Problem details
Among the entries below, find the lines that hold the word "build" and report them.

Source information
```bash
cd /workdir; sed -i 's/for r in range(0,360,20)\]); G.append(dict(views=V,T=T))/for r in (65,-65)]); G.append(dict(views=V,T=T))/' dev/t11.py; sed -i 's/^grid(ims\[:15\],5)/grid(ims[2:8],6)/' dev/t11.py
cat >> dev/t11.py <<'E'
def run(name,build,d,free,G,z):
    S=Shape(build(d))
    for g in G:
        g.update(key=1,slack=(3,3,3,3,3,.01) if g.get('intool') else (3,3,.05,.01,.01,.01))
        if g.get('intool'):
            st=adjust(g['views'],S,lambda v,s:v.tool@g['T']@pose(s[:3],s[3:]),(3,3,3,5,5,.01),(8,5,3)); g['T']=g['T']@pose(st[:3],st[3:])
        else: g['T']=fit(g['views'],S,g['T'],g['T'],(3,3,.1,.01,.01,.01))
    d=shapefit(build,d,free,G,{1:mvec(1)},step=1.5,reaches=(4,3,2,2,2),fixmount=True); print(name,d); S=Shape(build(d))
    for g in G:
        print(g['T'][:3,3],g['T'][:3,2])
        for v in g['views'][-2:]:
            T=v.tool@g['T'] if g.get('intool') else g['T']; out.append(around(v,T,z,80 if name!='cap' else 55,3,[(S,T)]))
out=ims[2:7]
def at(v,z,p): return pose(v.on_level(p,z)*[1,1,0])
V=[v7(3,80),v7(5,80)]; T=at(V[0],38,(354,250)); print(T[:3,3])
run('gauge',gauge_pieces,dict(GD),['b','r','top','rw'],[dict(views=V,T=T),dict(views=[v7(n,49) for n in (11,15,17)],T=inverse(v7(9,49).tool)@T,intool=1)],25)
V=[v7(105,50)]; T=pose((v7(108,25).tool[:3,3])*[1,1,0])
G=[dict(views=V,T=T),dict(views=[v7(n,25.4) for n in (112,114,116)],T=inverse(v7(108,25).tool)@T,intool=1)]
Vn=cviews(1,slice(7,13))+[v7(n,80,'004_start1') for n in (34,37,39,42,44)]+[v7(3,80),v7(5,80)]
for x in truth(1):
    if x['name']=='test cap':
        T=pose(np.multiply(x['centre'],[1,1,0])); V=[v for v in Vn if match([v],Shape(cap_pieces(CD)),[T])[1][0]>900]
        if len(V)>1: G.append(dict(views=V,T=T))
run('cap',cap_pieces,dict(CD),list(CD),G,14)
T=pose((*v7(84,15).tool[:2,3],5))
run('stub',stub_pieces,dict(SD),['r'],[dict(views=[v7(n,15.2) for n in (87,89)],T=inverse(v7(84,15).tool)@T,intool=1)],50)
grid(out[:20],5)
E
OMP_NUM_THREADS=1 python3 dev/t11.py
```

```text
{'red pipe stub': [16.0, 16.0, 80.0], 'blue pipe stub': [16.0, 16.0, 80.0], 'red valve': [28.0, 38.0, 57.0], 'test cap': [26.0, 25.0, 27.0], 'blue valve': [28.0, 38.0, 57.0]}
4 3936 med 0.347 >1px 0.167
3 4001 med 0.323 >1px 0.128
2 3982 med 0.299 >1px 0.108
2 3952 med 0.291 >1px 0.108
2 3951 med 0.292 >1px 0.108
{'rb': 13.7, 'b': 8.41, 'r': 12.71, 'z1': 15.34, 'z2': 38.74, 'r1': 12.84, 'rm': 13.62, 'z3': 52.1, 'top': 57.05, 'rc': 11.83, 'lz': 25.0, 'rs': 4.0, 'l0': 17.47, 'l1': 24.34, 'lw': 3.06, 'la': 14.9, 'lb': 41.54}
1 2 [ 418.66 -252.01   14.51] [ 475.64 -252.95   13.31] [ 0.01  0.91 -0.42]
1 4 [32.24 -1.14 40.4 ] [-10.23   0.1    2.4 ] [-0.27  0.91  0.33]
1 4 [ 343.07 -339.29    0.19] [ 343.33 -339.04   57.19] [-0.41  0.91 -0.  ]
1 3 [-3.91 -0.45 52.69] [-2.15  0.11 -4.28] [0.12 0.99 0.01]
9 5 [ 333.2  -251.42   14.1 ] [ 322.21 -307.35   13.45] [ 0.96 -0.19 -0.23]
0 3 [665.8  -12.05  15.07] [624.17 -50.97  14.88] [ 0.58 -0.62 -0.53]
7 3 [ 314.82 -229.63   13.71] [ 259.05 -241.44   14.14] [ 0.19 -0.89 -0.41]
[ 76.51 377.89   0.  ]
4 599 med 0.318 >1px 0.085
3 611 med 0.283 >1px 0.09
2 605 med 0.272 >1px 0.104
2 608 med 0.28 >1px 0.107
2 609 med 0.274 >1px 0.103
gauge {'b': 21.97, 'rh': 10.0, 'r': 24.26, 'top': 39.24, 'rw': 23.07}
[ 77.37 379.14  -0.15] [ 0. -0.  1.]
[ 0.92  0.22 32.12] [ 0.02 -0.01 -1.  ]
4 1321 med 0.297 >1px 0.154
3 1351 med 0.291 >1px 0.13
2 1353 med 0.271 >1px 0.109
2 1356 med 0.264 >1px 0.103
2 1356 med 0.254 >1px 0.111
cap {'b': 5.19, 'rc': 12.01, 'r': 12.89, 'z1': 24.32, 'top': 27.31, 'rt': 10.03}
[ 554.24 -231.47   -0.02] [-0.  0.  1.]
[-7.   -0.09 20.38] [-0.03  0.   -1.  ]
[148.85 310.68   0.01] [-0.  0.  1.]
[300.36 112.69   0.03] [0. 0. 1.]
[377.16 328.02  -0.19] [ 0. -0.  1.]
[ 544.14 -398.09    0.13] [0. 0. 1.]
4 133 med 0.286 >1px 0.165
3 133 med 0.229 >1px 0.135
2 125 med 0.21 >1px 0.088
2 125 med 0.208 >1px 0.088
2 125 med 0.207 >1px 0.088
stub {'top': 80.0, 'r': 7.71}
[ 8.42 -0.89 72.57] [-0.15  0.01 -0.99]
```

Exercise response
def run(name,build,d,free,G,z):
    S=Shape(build(d))
    d=shapefit(build,d,free,G,{1:mvec(1)},step=1.5,reaches=(4,3,2,2,2),fixmount=True); print(name,d); S=Shape(build(d))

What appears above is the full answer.